Isso tem a ver com a perseguição judicial e com o desacato impetrado pelo presidente da República Jair Bolsonaro, a pessoa que mais ataca a imprensa brasileira e estimula agressividade contra jornalistas. A Federação Nacional dos Jornalistas (Fenaj) realiza um levantamento das lives, discursos e entrevistas do presidente para monitorá-lo e é raro o dia em que não há um insulto a um veículo ou jornalista. Portanto, essa queda é atribuída a Bolsonaro. O movimento de ultra direita sustenta a informação falsa, pois ele precisa de fake news para sobreviver e a imprensa e o jornalismo combatem e desarmam essa estratégia.
Ser jornalista é uma profissão de risco no Brasil atual?
Infelizmente, sim. É um risco devido à violência que cresce todo dia.

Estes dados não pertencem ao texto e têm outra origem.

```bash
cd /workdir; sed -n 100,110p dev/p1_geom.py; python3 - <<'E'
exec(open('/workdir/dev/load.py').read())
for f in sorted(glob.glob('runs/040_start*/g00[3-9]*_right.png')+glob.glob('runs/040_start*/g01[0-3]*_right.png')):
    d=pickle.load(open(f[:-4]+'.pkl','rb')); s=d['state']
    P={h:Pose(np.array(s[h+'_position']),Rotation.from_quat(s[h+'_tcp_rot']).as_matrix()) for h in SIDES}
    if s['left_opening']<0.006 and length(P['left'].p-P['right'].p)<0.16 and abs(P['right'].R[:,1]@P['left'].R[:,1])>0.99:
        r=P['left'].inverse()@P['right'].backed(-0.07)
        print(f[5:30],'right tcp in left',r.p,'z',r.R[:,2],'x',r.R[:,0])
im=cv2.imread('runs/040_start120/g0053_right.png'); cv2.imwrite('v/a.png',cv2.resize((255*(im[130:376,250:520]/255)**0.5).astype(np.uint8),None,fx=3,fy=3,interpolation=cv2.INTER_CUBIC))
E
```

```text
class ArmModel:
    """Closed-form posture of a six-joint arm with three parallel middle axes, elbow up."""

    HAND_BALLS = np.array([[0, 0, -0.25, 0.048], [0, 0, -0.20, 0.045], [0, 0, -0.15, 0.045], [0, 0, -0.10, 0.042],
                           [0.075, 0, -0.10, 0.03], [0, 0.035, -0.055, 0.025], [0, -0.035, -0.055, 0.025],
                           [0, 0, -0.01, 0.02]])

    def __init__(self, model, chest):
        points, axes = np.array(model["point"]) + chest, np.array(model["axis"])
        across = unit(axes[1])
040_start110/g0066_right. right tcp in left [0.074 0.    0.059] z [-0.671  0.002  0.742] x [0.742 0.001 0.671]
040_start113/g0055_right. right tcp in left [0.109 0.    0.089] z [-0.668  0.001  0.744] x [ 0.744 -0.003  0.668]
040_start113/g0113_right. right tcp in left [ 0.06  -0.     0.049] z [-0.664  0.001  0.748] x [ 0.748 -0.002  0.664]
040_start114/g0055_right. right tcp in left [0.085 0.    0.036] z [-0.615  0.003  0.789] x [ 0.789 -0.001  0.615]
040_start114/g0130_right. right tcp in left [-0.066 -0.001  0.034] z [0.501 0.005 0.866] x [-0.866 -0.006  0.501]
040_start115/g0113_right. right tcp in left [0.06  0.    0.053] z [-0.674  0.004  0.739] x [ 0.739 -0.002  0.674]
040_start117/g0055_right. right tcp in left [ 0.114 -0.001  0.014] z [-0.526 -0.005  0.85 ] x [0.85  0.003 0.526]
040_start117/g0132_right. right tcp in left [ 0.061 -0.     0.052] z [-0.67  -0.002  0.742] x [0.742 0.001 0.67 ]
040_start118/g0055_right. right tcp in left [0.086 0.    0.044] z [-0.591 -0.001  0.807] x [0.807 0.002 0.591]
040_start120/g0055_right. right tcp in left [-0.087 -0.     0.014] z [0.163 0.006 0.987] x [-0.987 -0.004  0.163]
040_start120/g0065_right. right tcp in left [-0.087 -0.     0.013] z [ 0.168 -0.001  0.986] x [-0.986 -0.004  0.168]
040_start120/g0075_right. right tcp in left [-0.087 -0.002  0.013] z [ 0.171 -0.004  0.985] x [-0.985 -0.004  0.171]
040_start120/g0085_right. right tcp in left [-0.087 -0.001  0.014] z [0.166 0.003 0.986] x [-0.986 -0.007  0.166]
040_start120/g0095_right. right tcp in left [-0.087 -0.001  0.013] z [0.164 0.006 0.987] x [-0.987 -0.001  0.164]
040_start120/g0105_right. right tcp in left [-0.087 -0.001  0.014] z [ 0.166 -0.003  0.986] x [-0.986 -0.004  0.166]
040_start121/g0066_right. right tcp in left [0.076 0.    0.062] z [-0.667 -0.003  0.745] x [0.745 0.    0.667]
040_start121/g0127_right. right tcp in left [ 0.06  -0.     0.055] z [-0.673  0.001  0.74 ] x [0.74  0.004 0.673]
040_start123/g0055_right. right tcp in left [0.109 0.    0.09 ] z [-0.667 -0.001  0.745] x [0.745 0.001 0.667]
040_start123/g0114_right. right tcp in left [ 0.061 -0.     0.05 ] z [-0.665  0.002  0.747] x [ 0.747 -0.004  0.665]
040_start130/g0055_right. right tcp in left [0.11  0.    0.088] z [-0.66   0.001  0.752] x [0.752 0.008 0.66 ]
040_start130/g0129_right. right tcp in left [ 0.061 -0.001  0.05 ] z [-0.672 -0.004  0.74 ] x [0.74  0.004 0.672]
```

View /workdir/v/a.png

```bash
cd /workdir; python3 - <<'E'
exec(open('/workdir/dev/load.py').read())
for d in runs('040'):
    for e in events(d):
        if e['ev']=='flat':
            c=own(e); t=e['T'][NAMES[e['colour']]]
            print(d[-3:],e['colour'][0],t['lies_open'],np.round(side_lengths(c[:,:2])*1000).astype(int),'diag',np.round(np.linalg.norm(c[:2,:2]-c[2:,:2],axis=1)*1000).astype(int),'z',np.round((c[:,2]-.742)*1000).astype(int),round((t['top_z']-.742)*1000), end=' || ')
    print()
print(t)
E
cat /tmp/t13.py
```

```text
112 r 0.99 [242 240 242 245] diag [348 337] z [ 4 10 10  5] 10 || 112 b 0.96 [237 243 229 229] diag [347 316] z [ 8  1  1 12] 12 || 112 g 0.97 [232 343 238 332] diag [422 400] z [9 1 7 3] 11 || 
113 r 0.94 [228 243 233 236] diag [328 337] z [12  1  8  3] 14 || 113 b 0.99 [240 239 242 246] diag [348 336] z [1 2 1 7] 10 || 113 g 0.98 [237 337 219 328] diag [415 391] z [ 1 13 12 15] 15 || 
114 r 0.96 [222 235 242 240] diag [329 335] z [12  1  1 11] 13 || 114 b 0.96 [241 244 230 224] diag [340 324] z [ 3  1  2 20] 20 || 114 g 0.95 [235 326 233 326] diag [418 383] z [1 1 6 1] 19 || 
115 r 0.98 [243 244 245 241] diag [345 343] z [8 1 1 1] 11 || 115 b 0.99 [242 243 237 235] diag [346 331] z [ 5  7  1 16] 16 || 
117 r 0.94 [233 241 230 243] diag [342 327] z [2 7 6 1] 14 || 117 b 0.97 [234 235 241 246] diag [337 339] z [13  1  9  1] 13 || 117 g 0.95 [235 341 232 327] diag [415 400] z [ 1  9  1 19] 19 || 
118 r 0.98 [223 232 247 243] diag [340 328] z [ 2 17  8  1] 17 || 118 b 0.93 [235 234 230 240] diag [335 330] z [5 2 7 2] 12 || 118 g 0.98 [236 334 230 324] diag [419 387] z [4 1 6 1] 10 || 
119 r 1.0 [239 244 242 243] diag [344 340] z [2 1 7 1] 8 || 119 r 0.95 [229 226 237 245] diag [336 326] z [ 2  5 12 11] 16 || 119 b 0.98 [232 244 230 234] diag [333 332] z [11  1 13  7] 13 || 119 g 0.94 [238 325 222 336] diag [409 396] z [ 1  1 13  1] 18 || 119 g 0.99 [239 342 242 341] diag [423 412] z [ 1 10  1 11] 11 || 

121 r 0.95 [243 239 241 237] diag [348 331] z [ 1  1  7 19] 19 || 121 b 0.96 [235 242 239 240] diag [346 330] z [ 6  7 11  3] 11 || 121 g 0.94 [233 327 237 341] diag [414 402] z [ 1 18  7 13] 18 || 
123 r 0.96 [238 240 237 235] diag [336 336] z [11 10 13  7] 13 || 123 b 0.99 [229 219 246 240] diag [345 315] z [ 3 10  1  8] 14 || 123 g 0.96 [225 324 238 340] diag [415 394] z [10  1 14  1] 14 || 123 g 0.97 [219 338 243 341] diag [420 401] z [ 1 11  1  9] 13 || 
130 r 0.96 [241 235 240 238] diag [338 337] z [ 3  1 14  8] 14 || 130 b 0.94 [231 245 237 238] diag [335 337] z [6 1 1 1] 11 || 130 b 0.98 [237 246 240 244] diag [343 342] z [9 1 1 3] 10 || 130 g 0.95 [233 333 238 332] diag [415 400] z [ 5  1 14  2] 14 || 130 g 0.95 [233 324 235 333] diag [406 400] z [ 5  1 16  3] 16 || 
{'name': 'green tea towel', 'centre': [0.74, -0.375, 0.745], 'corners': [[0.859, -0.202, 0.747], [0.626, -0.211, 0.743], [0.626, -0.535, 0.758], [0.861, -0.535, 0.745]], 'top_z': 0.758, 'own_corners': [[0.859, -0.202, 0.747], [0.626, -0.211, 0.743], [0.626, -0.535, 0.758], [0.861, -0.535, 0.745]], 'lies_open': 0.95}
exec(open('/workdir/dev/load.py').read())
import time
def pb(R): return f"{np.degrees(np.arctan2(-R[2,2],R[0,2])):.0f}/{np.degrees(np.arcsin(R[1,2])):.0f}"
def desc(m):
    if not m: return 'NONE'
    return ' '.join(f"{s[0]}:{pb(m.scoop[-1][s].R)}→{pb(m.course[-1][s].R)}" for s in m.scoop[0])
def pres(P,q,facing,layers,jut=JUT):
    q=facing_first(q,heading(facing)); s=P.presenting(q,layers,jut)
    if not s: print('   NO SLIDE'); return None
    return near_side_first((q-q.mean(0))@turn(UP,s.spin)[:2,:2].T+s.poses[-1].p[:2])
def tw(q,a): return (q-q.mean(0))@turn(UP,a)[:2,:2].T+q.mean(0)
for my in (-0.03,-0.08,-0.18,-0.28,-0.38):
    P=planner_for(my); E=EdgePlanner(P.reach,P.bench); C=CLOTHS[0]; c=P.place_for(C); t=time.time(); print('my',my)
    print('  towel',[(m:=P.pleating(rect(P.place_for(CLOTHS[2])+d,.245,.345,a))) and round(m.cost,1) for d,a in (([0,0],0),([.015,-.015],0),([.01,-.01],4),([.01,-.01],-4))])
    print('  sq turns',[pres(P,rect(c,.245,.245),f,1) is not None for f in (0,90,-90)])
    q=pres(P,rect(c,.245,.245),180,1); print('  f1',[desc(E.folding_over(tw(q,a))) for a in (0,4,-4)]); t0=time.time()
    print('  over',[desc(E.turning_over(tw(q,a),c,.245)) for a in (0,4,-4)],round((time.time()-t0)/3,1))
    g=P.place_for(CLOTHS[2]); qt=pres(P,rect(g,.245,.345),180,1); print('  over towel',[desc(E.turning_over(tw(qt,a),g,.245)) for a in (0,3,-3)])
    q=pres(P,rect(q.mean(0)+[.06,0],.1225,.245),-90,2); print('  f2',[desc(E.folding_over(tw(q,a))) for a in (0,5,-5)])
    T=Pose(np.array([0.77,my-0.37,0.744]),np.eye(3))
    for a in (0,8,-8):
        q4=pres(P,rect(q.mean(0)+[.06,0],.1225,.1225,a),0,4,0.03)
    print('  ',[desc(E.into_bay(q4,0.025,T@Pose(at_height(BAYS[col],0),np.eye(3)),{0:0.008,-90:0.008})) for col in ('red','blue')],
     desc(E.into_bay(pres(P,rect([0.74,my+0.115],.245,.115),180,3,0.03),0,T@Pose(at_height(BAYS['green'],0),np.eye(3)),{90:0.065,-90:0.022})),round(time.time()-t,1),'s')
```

Quando você acessa o site da Fenaj constata que toda semana há uma agressão contra jornalistas. Antes, ela era basicamente verbal, uma ameaça ou uma pressão pelas redes sociais. Hoje, jornalistas são agredidos fisicamente. Algumas semanas atrás uma equipe de reportagem do Espírito Santo foi alvo de pessoas que passaram, dentro de um carro, atirando enquanto gravava uma matéria. Por sorte, ninguém ficou ferido. Além da questão da violência, existe hoje uma precarização das condições do trabalho jornalístico, assim como dos salários que estão baixíssimos. Um mercado horroroso em que sobra mão de obra e falta vaga, o que é uma pena porque a profissão de jornalista é relevante para sociedade. Todas as ocupações são importantes, mas o jornalismo é um ofício ligado aos direitos humanos e que garante a oportunidade de pessoas oprimidas serem ouvidas.
Como a pandemia da COVID-19 piorou o exercício da profissão de jornalista?
A crise sanitária aprofundou o que já era ruim. Agravou a quebradeira dos meios de comunicação e acentuou o excesso de trabalho. Isso porque grande parte dos jornalistas está em home office sem nenhum apoio da empresa, não contam com ajuda de custo, assumiram a conta de luz, telefone, água, trabalham o dia inteiro e não recebem hora extra. Fora isso, ainda existe um comportamento negacionista de uma parte dos meios de comunicação que parece não perceber a gravidade da doença e mantêm redações cheias e sequer fornecem equipamentos de segurança. Um levantamento sobre mortes de jornalistas pela COVID-19 no mundo, disponível no site da Fenaj, mostra que o Brasil lidera o ranking de profissionais da comunicação vítimas da doença. Isso é lamentável.
Quais são os desafios que jornais e jornalistas precisam enfrentar para subir no ranking?
O desafio do jornalista é diferente do enfrentado pelo dono do jornal. O proprietário do veículo precisa ser mais efetivo na cobrança da apuração e no combate da violência ao jornalista. Os donos de jornais têm muito mais poder que as entidades de classe para movimentar essa pauta. A responsabilidade do patronato é perceber o seu dever no amparo de seu funcionário, na defesa da liberdade de imprensa e ser mais duro nessa cobrança de medidas contra essa violência. Quando os jornalistas estavam sendo atacados pelos bolsonaristas no “chiqueirinho” da Presidência da República, muitos jornais se recusaram a retirá-los da cobertura. Falta coragem e responsabilidade. Já para os jornalistas é o desafio de sempre: remar contra a corrente. Quem trabalha em pequenos, médios e grandes jornais sabe da dificuldade de fazer com que a notícia flua como deve. Precisamos ter coragem e caminhar mais juntos na luta pela garantia do exercício da profissão e da importância do jornalista. Nosso papel é combater e lutar para ampliar os limites impostos pela censura, pela violência e pelo poder econômico e político.